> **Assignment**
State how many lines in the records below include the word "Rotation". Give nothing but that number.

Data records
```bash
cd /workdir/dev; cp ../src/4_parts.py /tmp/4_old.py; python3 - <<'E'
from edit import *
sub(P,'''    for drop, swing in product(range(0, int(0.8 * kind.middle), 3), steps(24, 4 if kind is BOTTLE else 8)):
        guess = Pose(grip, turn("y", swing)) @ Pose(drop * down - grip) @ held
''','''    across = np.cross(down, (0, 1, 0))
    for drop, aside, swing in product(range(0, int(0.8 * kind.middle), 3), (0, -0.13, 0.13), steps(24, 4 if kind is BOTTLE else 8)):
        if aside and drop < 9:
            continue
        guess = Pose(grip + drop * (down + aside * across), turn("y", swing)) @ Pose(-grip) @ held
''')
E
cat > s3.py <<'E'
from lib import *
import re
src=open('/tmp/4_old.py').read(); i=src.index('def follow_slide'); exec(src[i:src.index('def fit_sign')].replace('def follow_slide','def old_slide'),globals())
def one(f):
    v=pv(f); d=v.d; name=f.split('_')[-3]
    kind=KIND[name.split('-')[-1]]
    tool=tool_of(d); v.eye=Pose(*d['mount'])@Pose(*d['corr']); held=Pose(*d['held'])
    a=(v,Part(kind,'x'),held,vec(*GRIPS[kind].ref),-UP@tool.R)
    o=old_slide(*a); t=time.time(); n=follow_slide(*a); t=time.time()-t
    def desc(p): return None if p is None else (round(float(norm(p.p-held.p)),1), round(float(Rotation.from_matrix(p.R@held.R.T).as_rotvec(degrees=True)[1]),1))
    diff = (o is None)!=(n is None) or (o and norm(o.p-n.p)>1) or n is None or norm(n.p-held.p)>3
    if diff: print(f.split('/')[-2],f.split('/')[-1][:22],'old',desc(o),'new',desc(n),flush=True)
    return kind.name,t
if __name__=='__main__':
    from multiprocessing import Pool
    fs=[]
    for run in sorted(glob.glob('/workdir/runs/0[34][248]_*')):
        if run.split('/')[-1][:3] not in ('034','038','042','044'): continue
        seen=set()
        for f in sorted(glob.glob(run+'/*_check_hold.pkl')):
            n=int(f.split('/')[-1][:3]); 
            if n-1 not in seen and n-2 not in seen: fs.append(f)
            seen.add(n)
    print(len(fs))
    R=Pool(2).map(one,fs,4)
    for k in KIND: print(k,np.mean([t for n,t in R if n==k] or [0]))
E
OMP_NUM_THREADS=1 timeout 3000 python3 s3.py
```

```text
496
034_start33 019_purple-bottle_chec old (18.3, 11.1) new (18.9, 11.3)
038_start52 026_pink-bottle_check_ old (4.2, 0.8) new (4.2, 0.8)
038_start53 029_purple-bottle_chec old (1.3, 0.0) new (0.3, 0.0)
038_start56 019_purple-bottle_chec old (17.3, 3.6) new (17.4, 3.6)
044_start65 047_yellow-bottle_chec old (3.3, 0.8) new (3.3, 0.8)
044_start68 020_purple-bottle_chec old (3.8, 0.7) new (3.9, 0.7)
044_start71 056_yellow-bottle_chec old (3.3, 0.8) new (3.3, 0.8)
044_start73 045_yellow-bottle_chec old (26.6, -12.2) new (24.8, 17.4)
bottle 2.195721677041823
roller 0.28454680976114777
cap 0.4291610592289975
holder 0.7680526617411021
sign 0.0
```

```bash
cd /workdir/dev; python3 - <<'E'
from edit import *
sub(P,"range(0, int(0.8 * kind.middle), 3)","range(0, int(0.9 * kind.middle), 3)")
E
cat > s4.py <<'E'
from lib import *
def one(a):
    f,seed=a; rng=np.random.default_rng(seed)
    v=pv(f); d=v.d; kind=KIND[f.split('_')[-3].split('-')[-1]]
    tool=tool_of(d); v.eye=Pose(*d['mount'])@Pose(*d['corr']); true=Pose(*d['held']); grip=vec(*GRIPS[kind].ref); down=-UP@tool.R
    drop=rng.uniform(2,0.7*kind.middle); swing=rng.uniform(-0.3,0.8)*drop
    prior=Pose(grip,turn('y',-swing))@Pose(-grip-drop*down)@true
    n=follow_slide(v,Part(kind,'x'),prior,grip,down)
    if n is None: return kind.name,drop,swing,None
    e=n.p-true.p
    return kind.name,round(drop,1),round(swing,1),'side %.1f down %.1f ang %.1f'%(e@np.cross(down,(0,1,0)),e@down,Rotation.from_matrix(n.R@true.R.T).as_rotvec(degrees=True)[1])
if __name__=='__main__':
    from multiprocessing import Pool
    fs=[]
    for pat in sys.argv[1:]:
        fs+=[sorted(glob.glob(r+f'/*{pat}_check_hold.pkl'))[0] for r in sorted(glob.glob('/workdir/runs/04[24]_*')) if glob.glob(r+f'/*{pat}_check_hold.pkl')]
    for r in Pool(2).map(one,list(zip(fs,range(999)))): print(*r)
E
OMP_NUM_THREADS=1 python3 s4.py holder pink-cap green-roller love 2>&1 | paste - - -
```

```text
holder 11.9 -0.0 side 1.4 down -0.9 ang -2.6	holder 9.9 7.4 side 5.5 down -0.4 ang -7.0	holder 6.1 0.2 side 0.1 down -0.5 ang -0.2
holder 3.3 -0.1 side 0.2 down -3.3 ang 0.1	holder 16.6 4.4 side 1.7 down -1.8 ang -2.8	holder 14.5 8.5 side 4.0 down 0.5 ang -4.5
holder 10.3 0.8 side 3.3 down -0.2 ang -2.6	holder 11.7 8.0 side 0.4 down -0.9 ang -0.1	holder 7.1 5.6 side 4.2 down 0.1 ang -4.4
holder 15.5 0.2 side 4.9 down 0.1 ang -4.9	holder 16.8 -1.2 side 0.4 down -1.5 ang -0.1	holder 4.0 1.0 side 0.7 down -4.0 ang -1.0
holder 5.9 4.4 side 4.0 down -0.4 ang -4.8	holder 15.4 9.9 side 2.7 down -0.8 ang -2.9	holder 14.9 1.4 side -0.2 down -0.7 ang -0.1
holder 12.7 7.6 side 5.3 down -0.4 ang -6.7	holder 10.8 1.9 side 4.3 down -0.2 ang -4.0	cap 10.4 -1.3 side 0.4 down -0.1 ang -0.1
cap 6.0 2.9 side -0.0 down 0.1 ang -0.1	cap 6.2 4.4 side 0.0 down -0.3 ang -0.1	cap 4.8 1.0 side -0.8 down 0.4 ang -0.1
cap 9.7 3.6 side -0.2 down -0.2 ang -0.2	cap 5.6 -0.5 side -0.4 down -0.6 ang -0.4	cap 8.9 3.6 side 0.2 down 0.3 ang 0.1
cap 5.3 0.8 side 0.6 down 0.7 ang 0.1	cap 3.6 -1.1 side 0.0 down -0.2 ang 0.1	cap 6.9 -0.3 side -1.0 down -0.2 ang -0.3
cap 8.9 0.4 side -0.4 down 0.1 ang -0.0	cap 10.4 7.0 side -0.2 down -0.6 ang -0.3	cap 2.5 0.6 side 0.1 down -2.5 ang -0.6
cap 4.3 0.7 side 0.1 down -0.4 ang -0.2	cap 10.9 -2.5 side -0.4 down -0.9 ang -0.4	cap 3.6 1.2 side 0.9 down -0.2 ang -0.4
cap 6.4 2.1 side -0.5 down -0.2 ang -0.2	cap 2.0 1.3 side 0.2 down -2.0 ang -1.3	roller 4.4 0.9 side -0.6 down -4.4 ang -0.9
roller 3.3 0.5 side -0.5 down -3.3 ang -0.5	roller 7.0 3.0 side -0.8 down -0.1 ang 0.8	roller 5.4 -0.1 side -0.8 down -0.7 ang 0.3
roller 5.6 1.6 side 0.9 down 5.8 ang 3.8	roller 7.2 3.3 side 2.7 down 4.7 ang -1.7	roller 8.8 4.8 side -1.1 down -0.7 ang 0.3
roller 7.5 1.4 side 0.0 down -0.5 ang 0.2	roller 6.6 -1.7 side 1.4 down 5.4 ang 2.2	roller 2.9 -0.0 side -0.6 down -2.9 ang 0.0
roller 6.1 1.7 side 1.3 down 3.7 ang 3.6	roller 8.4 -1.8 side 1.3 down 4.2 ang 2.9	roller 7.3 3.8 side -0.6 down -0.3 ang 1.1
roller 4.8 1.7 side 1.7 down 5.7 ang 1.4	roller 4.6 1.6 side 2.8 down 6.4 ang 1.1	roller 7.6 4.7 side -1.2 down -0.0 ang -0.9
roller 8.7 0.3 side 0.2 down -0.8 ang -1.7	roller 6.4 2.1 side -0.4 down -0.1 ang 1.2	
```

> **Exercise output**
2